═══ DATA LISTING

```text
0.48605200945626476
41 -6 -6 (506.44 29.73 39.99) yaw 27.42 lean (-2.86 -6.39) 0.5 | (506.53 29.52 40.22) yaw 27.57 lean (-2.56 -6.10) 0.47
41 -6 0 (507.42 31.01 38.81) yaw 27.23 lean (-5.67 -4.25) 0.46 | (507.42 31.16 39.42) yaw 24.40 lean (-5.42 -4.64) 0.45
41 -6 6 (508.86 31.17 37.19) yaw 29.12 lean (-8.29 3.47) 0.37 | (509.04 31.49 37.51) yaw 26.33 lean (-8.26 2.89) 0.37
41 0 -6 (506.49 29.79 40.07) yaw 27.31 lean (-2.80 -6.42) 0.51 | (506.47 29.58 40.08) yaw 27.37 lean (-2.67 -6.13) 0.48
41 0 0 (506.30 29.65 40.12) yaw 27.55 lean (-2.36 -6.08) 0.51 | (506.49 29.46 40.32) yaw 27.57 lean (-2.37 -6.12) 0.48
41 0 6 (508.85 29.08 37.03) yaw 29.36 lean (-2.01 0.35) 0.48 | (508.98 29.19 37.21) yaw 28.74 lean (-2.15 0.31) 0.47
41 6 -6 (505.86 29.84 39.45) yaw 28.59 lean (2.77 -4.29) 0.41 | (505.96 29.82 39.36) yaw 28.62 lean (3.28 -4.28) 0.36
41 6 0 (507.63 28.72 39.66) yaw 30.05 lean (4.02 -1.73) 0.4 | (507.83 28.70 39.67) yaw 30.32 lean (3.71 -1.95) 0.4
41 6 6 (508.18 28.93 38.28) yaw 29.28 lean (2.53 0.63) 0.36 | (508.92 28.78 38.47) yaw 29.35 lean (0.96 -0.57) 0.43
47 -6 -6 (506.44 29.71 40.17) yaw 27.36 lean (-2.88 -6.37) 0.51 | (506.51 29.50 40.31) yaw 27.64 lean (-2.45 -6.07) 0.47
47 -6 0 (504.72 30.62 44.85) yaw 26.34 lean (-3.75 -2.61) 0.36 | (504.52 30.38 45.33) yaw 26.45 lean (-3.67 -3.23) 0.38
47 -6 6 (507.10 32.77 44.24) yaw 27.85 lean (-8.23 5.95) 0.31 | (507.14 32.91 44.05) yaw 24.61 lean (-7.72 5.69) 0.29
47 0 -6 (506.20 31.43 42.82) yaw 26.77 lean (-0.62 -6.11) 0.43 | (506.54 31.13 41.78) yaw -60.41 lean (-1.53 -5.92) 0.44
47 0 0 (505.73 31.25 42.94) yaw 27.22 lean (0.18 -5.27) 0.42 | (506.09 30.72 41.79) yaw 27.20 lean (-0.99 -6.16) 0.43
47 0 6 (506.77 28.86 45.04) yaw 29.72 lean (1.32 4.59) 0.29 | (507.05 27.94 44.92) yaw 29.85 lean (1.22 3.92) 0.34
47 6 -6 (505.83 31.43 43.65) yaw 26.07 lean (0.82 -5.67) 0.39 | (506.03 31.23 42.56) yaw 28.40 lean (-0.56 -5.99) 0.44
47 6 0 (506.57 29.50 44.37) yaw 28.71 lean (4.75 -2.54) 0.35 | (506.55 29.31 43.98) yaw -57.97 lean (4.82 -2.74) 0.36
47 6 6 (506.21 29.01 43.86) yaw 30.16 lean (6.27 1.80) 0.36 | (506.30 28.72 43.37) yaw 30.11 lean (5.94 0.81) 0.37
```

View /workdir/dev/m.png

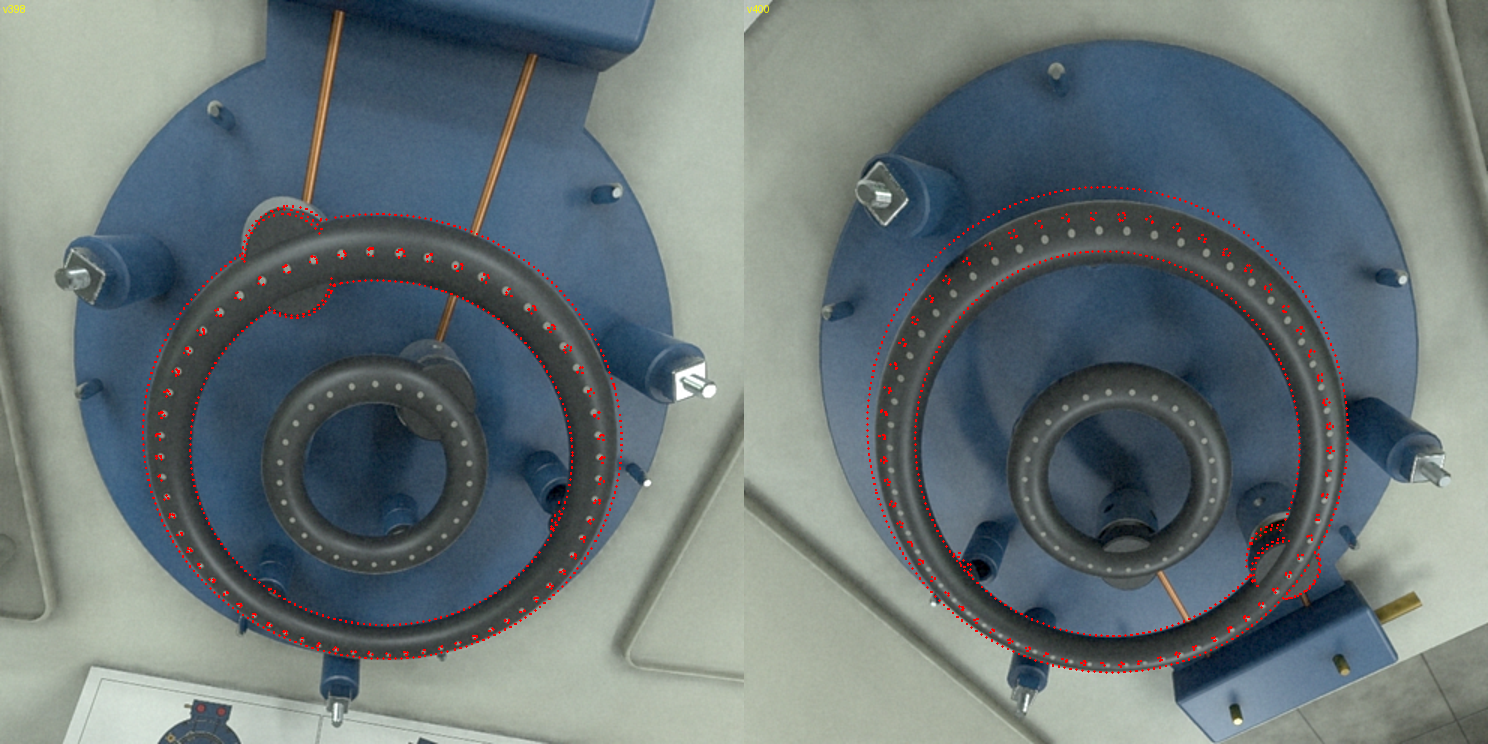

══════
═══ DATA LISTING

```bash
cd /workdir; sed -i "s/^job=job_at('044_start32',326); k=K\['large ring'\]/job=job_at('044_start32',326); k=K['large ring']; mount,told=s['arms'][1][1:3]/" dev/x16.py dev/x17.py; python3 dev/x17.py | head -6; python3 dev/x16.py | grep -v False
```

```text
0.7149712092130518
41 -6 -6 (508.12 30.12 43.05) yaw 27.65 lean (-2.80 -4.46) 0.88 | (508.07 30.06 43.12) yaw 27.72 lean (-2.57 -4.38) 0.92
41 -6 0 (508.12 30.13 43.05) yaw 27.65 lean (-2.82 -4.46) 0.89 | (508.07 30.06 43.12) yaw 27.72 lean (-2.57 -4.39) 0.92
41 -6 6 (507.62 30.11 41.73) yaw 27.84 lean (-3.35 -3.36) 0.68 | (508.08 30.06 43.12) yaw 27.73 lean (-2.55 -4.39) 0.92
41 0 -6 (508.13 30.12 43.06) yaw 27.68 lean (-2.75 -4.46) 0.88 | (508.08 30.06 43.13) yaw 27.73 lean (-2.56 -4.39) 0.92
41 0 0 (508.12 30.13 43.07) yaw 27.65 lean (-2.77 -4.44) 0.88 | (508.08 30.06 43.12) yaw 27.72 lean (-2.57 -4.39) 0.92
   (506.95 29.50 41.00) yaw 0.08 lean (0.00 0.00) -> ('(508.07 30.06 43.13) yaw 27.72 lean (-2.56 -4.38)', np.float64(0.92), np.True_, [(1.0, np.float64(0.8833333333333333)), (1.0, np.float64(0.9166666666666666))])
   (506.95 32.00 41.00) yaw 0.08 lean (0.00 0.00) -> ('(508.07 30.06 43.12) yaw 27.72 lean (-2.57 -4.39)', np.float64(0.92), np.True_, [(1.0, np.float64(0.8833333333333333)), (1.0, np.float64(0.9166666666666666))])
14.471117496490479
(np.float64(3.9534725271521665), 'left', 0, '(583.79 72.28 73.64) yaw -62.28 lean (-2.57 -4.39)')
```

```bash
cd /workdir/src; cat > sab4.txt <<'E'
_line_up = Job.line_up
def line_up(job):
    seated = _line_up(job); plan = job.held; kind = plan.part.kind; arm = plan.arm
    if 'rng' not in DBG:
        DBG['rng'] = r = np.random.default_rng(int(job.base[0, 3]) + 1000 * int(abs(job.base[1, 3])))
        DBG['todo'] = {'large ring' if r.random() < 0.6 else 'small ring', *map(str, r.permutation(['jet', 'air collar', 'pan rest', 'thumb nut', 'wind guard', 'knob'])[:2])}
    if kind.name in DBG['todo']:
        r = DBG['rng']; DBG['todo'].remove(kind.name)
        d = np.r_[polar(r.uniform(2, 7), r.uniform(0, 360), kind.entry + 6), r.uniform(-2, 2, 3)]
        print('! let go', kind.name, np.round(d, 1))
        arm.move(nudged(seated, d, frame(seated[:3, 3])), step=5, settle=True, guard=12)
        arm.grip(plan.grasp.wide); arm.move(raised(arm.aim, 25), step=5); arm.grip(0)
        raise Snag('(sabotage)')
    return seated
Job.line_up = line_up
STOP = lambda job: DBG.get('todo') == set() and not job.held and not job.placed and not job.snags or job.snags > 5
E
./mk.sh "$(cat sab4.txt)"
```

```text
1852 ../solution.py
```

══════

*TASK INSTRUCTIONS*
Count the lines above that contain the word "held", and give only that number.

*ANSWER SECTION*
2